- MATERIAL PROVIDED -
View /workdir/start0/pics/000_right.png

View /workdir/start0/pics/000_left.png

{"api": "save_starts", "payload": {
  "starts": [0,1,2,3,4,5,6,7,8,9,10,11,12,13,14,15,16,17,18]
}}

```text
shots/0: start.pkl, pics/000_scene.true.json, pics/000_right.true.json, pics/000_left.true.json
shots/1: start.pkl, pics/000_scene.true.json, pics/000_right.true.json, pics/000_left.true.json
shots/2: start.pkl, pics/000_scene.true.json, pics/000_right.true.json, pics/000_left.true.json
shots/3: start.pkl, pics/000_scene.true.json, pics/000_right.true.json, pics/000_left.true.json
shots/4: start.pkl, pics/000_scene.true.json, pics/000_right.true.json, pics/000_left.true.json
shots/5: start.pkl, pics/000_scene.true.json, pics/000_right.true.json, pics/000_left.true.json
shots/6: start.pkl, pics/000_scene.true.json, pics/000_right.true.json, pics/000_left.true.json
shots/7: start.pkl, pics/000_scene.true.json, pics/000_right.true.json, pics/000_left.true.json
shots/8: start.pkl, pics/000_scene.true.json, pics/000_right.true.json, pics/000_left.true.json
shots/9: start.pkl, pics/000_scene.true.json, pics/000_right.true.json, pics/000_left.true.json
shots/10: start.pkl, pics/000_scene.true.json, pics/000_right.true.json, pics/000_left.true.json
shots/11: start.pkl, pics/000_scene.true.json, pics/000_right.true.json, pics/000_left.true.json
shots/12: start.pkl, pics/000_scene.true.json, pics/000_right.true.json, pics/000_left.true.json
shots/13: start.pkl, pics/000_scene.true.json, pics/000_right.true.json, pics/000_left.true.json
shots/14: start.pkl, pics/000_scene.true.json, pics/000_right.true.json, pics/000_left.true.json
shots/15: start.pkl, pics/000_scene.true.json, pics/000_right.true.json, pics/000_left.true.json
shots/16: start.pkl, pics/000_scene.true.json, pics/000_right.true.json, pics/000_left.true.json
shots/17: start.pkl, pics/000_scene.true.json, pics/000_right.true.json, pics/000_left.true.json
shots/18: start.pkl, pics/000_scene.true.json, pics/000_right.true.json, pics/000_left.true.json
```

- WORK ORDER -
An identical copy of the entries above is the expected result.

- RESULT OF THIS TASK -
View /workdir/start0/pics/000_right.png

View /workdir/start0/pics/000_left.png

{"api": "save_starts", "payload": {
  "starts": [0,1,2,3,4,5,6,7,8,9,10,11,12,13,14,15,16,17,18]
}}

```text
shots/0: start.pkl, pics/000_scene.true.json, pics/000_right.true.json, pics/000_left.true.json
shots/1: start.pkl, pics/000_scene.true.json, pics/000_right.true.json, pics/000_left.true.json
shots/2: start.pkl, pics/000_scene.true.json, pics/000_right.true.json, pics/000_left.true.json
shots/3: start.pkl, pics/000_scene.true.json, pics/000_right.true.json, pics/000_left.true.json
shots/4: start.pkl, pics/000_scene.true.json, pics/000_right.true.json, pics/000_left.true.json
shots/5: start.pkl, pics/000_scene.true.json, pics/000_right.true.json, pics/000_left.true.json
shots/6: start.pkl, pics/000_scene.true.json, pics/000_right.true.json, pics/000_left.true.json
shots/7: start.pkl, pics/000_scene.true.json, pics/000_right.true.json, pics/000_left.true.json
shots/8: start.pkl, pics/000_scene.true.json, pics/000_right.true.json, pics/000_left.true.json
shots/9: start.pkl, pics/000_scene.true.json, pics/000_right.true.json, pics/000_left.true.json
shots/10: start.pkl, pics/000_scene.true.json, pics/000_right.true.json, pics/000_left.true.json
shots/11: start.pkl, pics/000_scene.true.json, pics/000_right.true.json, pics/000_left.true.json
shots/12: start.pkl, pics/000_scene.true.json, pics/000_right.true.json, pics/000_left.true.json
shots/13: start.pkl, pics/000_scene.true.json, pics/000_right.true.json, pics/000_left.true.json
shots/14: start.pkl, pics/000_scene.true.json, pics/000_right.true.json, pics/000_left.true.json
shots/15: start.pkl, pics/000_scene.true.json, pics/000_right.true.json, pics/000_left.true.json
shots/16: start.pkl, pics/000_scene.true.json, pics/000_right.true.json, pics/000_left.true.json
shots/17: start.pkl, pics/000_scene.true.json, pics/000_right.true.json, pics/000_left.true.json
shots/18: start.pkl, pics/000_scene.true.json, pics/000_right.true.json, pics/000_left.true.json
```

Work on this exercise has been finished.